1.) Prinzipien des Konzeptes

Straßenbenützungsgebühren haben vor allem die Aufgabe, Finanzierungsbeiträge für Erhalt und Ausbau von Kfz-Infrastruktur zu erbringen. Sie haben meist nur formale, jedoch keine wirklich explizit mobilitäts-beeinflussenden oder verkehrslenkenden Ziele, da der dafür gleichzeitig notwendige Ausbau einer „Alternative“ (z.B. öffentlicher Nahverkehr, Schienen-Cargoverkehr, etc.) oft unterfinanziert ist oder gar gänzlich unterbleibt.



2.) zu Wirkungen des Konzeptes

Preise sind als Steuerungsinstrumente besonders wirksam, wenn sie bei Wahlentscheidungen (zwischen vergleichbaren Gütern oder Dienstleistungen) vom Nutzer verglichen werden können.
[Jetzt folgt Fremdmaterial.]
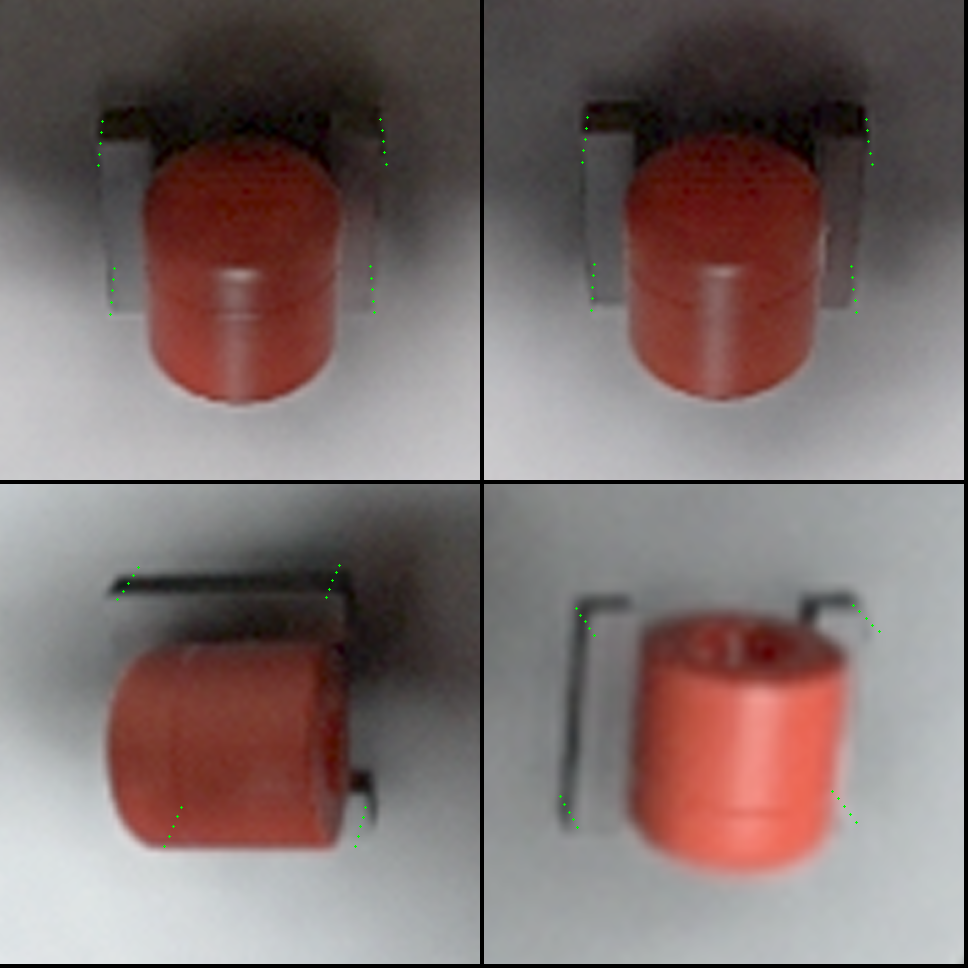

Eine solch rationale Entscheidung hat eine möglichst objektive Situationsanalyse zur Voraussetzung (Nutzen-Kosten-Abwägung). Preise sind daher ein geeignetes Instrument, um auf gering emotionalisierte Situationen Einfluss zu nehmen. Ein Beispiel hierfür wäre eine Entscheidung, ob Gas-, Öl-, oder Elektroheizungen bei einem privaten Hausbau Verwendung finden sollen.

Die Frage, ob Preise ebenso effektiv auch im Verkehrsgeschehen steuern können, wird wohl skeptischer beantwortet werden müssen: Wie gezeigt werden konnte, beruhen Nutzungsentscheidungen oft nicht auf rationalen Abwägungen. Vielmehr lässt sich sagen, dass Verkehrsideologien emotionale Nutzungs-, Verhaltens- und Wertemuster vorgeben, die eine rationale Abwägung der Verkehrsmittelwahl stark erschweren.

Der emotinale Stellenwert des Kfz ist so viel höher als der des Öffentlichen Verkehrs, dass eine Konkurrenzsituation, die mittels Preisen beeinflusst werden könnte, wohl nicht mehr wirklich vorliegt.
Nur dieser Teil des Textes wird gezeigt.